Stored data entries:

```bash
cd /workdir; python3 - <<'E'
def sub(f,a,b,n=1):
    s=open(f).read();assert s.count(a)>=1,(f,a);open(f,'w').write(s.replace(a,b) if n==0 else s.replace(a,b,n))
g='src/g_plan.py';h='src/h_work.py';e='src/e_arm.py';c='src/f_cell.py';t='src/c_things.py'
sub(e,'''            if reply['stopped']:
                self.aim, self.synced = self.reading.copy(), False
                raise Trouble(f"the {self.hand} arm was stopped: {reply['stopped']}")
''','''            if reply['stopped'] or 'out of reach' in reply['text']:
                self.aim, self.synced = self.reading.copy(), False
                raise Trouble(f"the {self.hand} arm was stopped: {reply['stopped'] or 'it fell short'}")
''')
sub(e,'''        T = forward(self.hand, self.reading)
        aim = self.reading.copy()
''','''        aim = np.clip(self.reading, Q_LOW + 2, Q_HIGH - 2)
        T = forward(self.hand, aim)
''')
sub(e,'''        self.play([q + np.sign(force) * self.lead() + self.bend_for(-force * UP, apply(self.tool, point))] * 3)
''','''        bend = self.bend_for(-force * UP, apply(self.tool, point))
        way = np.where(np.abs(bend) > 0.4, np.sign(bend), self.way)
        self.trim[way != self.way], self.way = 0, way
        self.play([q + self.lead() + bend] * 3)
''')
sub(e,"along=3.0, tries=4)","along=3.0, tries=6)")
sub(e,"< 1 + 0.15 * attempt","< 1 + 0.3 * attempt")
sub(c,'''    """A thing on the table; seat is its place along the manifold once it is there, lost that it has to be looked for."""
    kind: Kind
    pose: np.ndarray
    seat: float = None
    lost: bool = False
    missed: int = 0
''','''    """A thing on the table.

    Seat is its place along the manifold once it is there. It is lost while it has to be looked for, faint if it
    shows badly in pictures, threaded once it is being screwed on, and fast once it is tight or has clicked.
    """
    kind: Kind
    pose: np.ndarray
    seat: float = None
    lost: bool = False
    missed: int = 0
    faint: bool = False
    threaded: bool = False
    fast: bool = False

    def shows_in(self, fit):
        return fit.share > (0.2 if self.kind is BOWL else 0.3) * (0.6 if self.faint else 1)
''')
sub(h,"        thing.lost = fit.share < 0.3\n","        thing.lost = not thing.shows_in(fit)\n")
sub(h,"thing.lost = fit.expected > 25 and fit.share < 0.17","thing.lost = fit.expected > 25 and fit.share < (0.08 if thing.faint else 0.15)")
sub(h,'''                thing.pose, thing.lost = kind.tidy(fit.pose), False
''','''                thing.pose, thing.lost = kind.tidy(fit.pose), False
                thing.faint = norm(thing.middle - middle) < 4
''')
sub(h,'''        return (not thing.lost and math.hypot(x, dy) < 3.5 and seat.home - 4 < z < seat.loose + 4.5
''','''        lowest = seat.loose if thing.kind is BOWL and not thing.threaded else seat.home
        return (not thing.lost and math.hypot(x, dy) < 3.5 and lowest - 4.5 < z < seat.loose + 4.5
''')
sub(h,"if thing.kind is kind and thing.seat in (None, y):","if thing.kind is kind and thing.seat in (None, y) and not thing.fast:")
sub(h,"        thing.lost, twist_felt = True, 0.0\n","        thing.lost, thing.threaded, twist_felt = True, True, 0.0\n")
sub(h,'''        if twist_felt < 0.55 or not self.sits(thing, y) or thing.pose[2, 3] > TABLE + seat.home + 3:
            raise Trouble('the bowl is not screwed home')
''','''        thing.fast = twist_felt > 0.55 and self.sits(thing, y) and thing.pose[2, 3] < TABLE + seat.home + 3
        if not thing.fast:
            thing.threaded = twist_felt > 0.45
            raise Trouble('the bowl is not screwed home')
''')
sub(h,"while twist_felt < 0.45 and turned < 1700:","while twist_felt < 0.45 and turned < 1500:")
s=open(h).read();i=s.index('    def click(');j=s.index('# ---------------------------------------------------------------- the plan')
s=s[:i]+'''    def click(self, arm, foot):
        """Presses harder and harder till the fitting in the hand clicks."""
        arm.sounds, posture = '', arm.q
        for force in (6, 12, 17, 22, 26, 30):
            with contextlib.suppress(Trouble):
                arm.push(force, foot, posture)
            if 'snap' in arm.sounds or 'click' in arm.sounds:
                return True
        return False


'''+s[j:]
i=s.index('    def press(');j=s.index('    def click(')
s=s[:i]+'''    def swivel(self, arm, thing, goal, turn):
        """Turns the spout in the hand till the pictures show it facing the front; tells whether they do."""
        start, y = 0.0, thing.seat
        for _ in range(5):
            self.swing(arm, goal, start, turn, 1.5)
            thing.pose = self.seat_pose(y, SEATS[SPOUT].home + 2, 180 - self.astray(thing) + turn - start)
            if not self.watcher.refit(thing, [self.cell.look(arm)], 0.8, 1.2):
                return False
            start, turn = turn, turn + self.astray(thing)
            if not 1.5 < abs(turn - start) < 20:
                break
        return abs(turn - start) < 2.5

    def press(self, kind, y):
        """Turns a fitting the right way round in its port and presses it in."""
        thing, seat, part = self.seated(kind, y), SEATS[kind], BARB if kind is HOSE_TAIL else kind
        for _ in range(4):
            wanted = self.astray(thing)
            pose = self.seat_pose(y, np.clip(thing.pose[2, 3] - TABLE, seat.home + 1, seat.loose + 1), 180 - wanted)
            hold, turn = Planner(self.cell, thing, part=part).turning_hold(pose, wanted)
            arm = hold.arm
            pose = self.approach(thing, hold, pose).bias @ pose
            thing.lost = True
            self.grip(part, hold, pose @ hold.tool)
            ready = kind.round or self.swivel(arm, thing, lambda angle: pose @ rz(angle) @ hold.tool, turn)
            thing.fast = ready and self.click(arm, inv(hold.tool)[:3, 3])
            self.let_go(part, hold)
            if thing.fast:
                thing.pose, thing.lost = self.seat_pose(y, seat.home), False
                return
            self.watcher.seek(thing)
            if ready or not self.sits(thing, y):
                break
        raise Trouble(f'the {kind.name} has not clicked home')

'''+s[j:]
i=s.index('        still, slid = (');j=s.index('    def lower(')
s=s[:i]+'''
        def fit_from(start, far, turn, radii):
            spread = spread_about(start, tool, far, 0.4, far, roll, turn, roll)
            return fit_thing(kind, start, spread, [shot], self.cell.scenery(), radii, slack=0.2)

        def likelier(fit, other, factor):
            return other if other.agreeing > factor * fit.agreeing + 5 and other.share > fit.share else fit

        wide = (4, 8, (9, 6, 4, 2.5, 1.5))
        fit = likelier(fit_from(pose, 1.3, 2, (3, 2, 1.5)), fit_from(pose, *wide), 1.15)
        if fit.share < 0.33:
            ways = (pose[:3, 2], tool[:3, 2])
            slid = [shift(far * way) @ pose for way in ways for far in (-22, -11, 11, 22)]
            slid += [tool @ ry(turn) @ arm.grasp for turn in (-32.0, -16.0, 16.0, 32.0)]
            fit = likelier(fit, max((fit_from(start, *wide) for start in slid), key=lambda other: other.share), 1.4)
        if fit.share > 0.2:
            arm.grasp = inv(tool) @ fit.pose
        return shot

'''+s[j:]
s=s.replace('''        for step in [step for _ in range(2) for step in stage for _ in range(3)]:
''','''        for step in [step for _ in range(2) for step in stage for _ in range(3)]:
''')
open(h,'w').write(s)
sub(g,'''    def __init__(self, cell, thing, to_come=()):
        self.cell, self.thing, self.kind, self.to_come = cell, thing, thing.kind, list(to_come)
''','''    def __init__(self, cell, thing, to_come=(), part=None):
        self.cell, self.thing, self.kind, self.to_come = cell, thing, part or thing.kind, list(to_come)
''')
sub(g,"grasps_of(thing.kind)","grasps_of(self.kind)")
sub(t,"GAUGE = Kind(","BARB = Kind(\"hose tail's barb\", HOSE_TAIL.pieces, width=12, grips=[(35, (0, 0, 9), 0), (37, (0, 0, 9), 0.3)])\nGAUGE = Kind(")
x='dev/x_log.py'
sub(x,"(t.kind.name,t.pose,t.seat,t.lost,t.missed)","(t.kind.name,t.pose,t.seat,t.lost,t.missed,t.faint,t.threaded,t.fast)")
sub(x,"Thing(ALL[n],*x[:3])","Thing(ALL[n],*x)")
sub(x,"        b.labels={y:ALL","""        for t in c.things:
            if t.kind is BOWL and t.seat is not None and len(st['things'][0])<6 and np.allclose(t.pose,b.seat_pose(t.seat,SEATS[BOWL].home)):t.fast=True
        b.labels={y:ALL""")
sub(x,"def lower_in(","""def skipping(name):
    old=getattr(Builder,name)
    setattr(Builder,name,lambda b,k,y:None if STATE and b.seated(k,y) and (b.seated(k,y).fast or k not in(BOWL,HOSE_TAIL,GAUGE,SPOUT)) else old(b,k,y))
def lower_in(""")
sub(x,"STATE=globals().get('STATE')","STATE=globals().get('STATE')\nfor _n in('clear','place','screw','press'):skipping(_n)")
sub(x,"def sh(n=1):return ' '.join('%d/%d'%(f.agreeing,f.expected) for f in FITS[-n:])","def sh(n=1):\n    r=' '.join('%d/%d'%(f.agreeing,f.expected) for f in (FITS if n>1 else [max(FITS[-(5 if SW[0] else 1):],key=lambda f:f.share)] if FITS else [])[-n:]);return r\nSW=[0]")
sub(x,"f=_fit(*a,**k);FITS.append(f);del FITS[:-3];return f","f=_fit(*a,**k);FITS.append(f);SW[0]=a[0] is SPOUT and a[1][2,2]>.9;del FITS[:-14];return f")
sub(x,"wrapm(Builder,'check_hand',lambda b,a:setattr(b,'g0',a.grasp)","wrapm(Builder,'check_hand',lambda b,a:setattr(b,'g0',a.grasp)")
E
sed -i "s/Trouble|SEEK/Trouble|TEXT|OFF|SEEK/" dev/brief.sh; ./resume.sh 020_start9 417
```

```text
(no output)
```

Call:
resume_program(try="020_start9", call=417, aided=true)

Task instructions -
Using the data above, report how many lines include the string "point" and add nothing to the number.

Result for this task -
2